Treated patients: Tumors have spatial and temporal heterogeneity. Treatment options for different cancer types may change the molecular characteristics of tumors. There are differences between the baseline analysis of previous tumor samples and the molecular characteristics after treatment, which may affect the accuracy of test results. At present, there is no unified opinion in the guidelines and consensus. Recurrent/metastatic lesions can be used for baseline analysis, follow-up dynamic surveillance, or the Tumor-naïve strategy can be used.

6. If the first postoperative minimal residual disease (MRD) is negative, and clinical postoperative adjuvant treatment is administered, is it still necessary to conduct multiple follow-up dynamic monitoring?

A negative MRD result does not mean that the patient is without the risk of recurrence or metastasis. Postoperative negative molecular residual status also does not serve as the sole criterion for assessing the suitability of adjuvant treatment in clinical evaluation. Even if the initial MRD test is negative, it is still advisable to dynamically monitor the recurrence and metastasis situation in subsequent follow-ups, and to proceed with monitoring and diagnosis based on the recommendations of clinical doctors.

SpaceGen

SpaceGen has introduced solid tumor molecular residual disease (MRD) detection services with a wide-ranging product testing panel that supports various solid tumor MRD detections to meet clinical needs.

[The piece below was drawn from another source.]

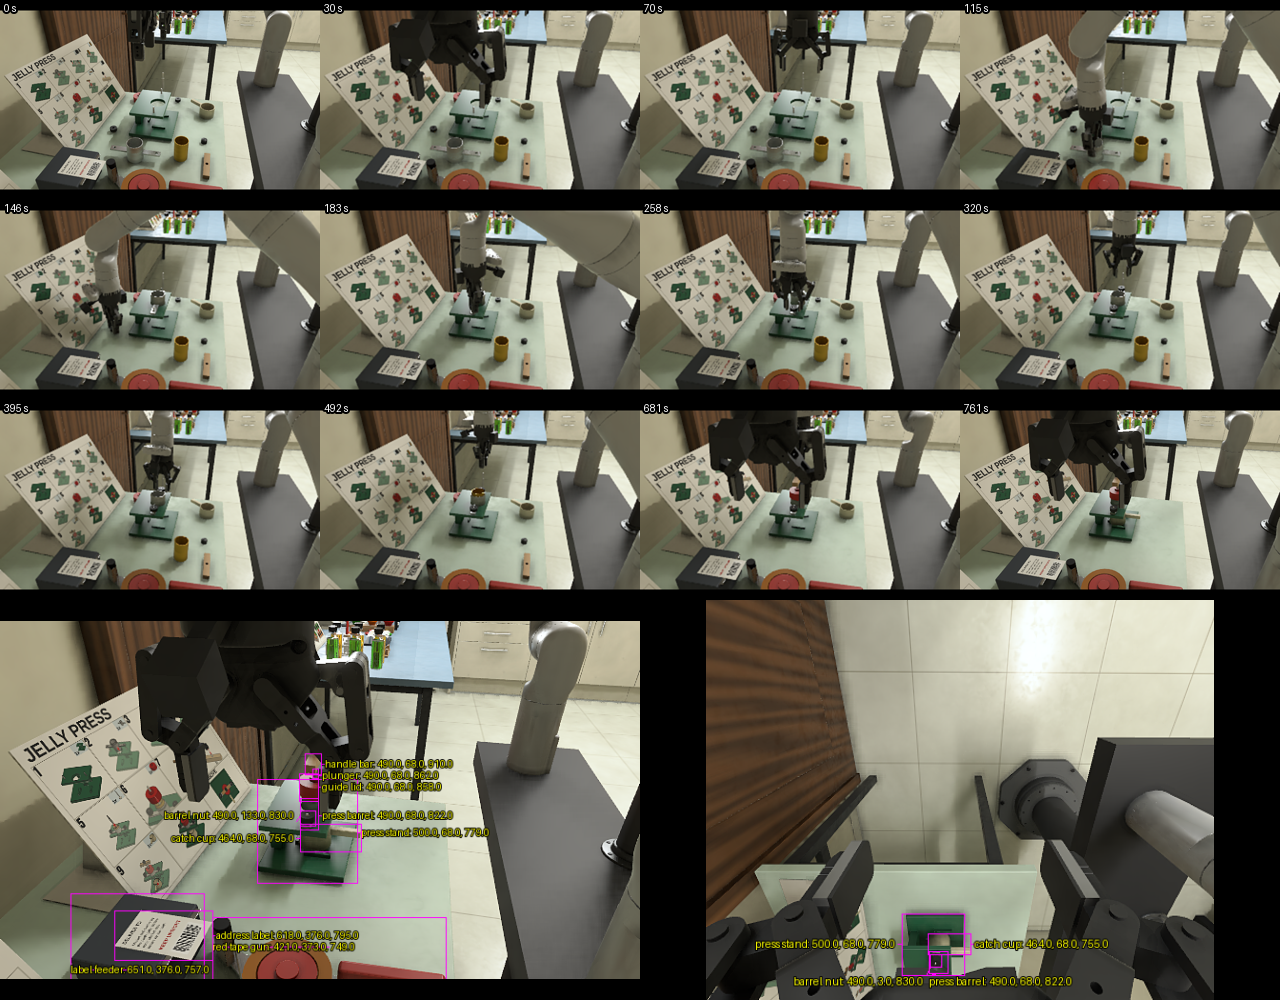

1. What is the technical approach for solid tumor molecular residual disease (MRD) detection services?

SpaceGen's MRD detection employs a customized panel testing strategy, also known as Tumor-informed assays. It begins by conducting comprehensive whole exome sequencing (WES) on the primary tumor tissue to identify patient-specific genetic mutations. Subsequently, a personalized panel is designed to target a specific number of mutation sites in the tissue for subsequent ctDNA (circulating tumor DNA) testing.

Tumor-focused WES testing (tumor tissue + peripheral blood) → Selection of specific mutation sites → Personalized panel customization → Ongoing multiple monitoring (peripheral blood samples)

2. Project Advantages & Parameters

• Independent development of tumor-focused whole exome sequencing (WES) detection, which extends beyond standard WES by including coverage of tumor hotspot mutation regions, intronic regions relevant to common gene fusions, pathogenic sites in non-coding ClinVar regions, SNP (Single Nucleotide Polymorphism) scaffolds, and MSI (Microsatellite Instability) regions. Baseline sample detection results cover targeted therapy, immune therapy, and genetic risk assessment.

• Personalized customized panels employ in-house developed single primer amplification combined with UMI (Unique Molecular Identifier) sequencing library construction technology.

• Automated monitoring site selection is carried out using weighted scoring based on factors such as mutation frequency, gene function, mutation type, and mutation level. This approach enhances sensitivity in site selection for monitoring.

• Ultra-deep sequencing (100,000X) combined with UMI analysis achieves a mutation detection sensitivity of 0.05%, meeting the requirements for MRD detection performance.

• Baseline analysis plus multiple dynamic monitoring enable comprehensive tumor diagnosis and treatment, offering a complete cycle of MRD dynamic monitoring across the course of cancer treatment.

3. Combination Options

Flexible comprehensive management with multiple choices:

• Whole exome baseline analysis + 1 round of dynamic monitoring

• Whole exome baseline analysis + 3 rounds of dynamic monitoring

• Whole exome baseline analysis + 6 rounds of dynamic monitoring

• Whole exome baseline analysis + N rounds of dynamic monitoring

Applicable for prognosis prediction, recurrence risk assessment, and treatment efficacy monitoring across various solid tumors.